В обмен на сигарету девушка покупает мне пиво. Некоторое время мы болтаем, ужасаясь тому, что нас ждет, а потом смеемся над собственной замороченностью: надо же, обсуждать политику в ночном клубе! Поднимаясь, она не раздумывая целует меня. На губах остается привкус жвачки и пива.
«Пойдем в темную комнату», – приглашает она, протягивая мне руку и помогая подняться.
Мы заходим в комнату, расположенную за главным танцполом. Сначала ничего не видно. Тусклый свет падает откуда-то сзади, погружая все вокруг в тень. Какое-то месиво тел – в основном мужчины. Кто-то мастурбирует, в центре трахаются два мужика, за ними виднеются мужчина и женщина, она уползает по стене все выше, лицо расплывается в бурном, бешеном «О». Сквозь стены пробивается техно, в комнате жарко от возбуждения. Она снова меня целует, на этот раз получается долго. Мы прижимаемся друг к другу, возимся с молниями и пуговицами, вот кожа касается кожи – руки, пальцы, губы, груди, и наши вспотевшие тела охватывает желание. Мне вспоминается стоящая у гардероба фигура с гигантским рогом изобилия в руках – похожа на Диониса. Секс – логическая реализация энергии, возникшей на танцполе; мы все здесь менады.
Чуть позже мы возвращаемся на танцпол, щурясь как на солнце. Ловим новый ритм, начинаем танцевать. Новый кислотный брейк рябью проходит по толпе, волосы у меня на руке встают дыбом. Танец возобновляется с новой силой, и я снова отдаюсь на волю ритма.
Девушка из Лондона куда-то пропадает, потом объявляется вновь – в очереди в гардероб. Уже глубоко за полночь, с меня хватит. Ощущение, как будто меня кто-то разобрал на части и потом не совсем аккуратно собрал снова. Неплохо для двух клубных мате и пива. Мы обнимаемся на прощание – получается неловко, имея в виду все предыдущее.
На улице дождь, ни души, асфальт поблескивает грязными городскими лужами. Сажусь на велосипед и еду домой мимо остатков Берлинской стены, ради привлечения туристов испещренных теперь граффити, через Обербаумбрюкке – перекинутый через Шпрее готический мостик с экстравагантными башенками.
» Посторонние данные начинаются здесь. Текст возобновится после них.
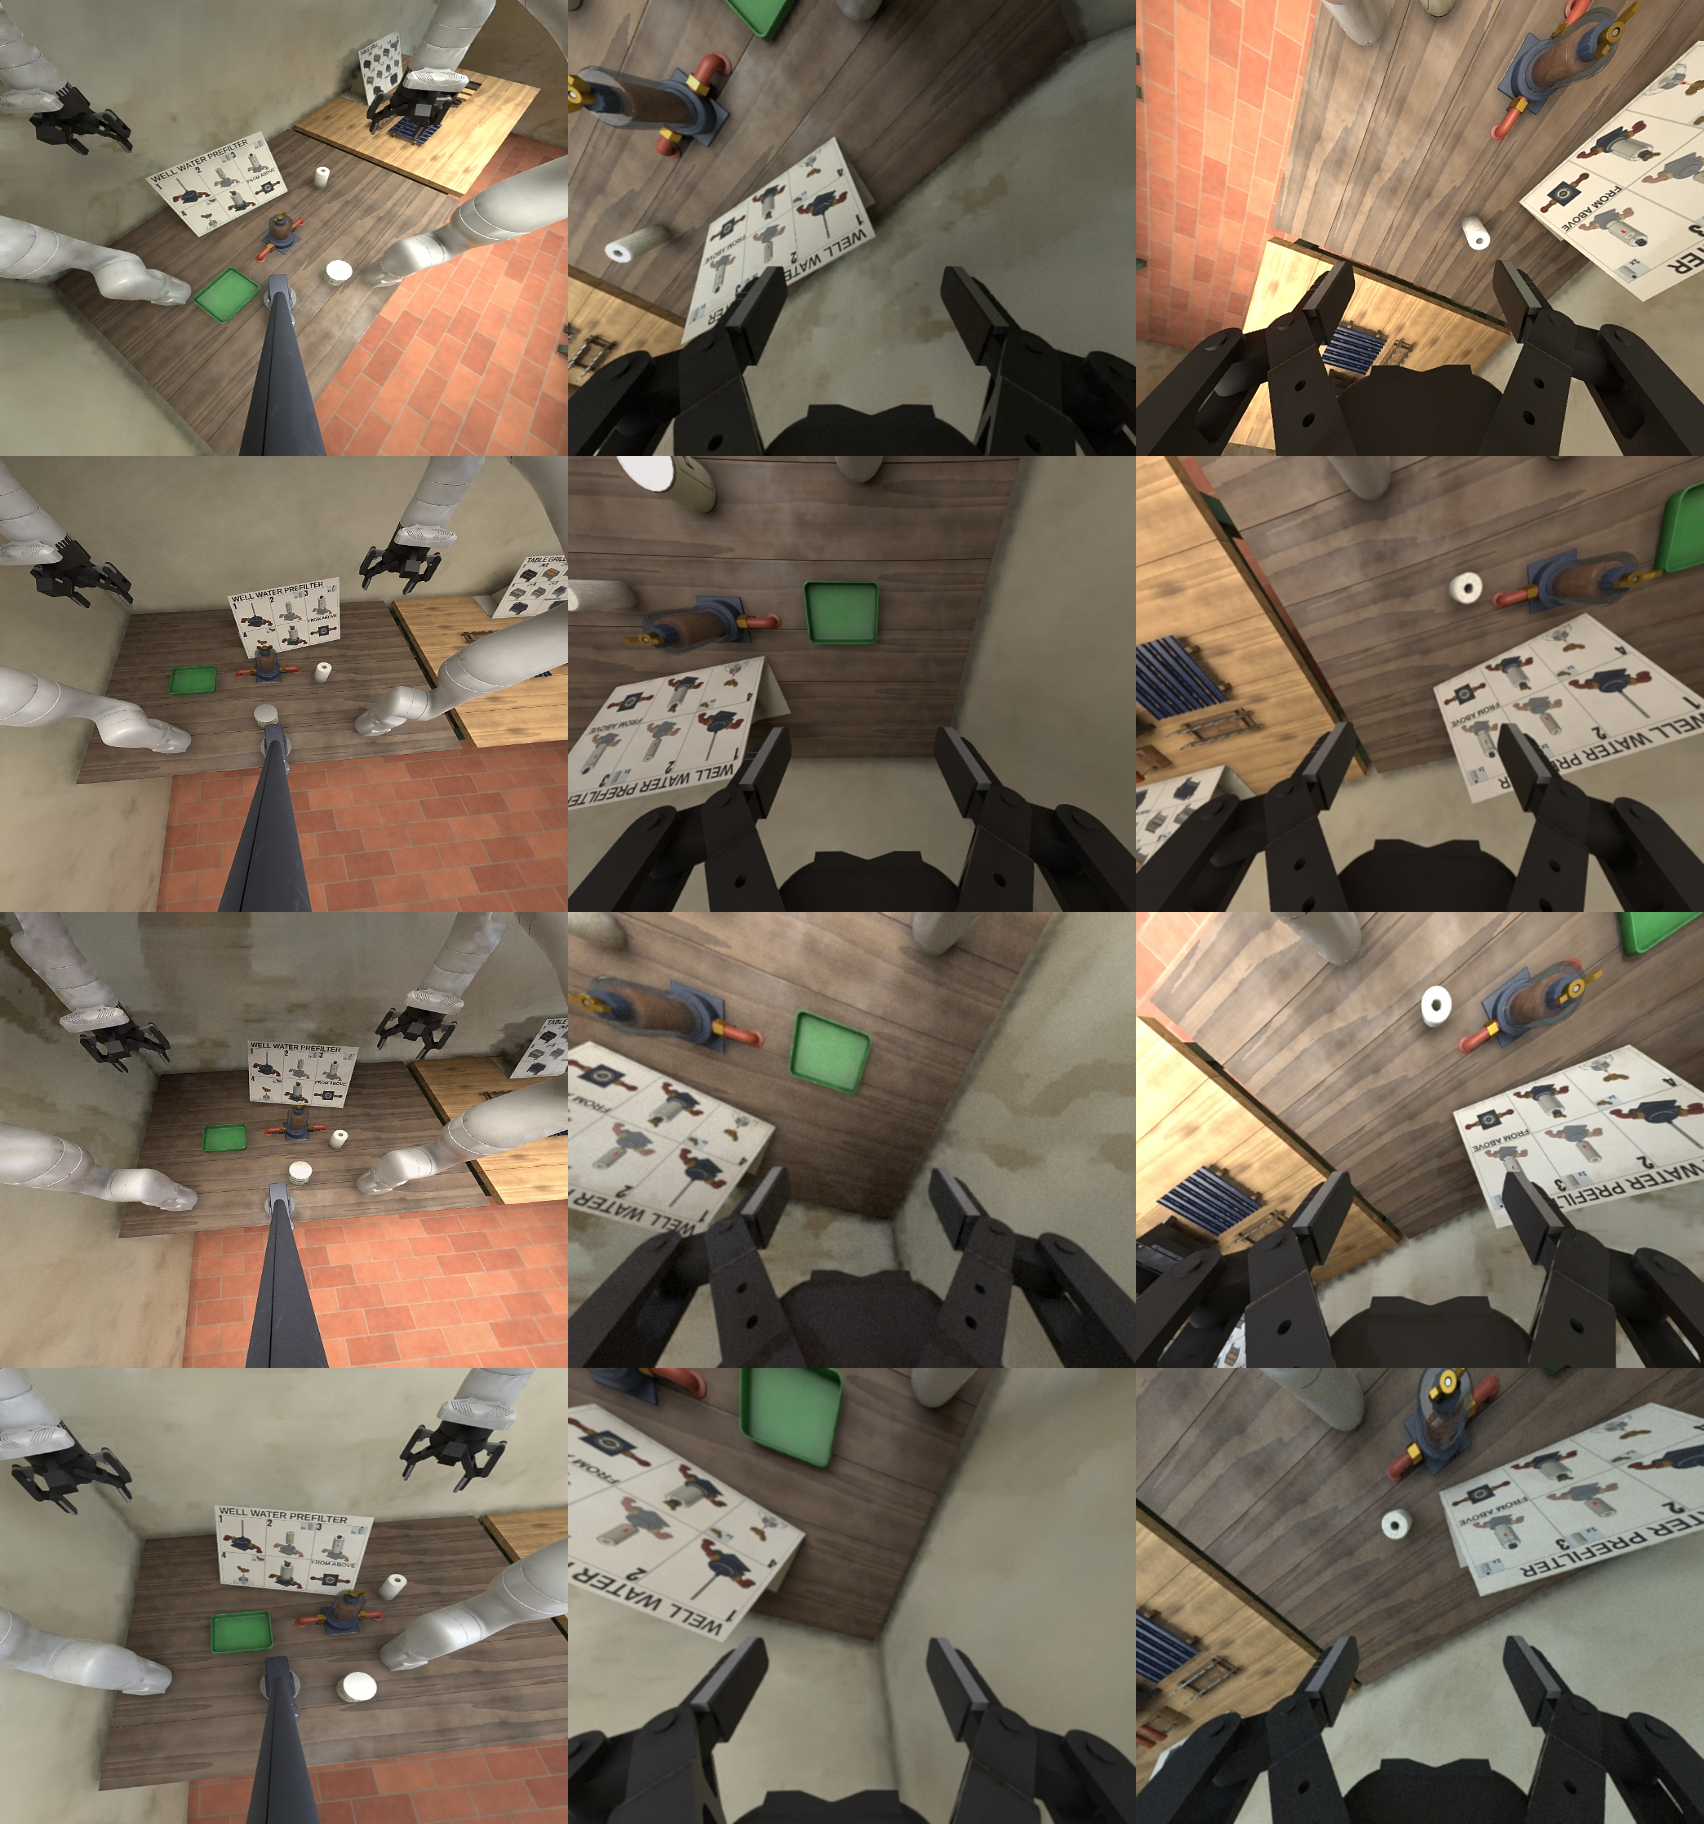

Всю ночь и еще довольно долго голова моя полнится отзвуками и отражениями, вспышками света и цвета и неотступно пульсирующим машинным ритмом, пищащим, как система жизнеобеспечения.
© The White Review, июнь 2018 г.
1 Джордж Клинтон (род. 1941) – основатель фанка, модифицированного и утяжеленного соула. Лидер групп Parliament и Funkadelic.
2 Аллюзия на строчку из стихотворения Уильяма Батлера Йейтса ≪Второе пришествие≫: The Centre Cannot Hold – ≪Основа рас-шаталась≫.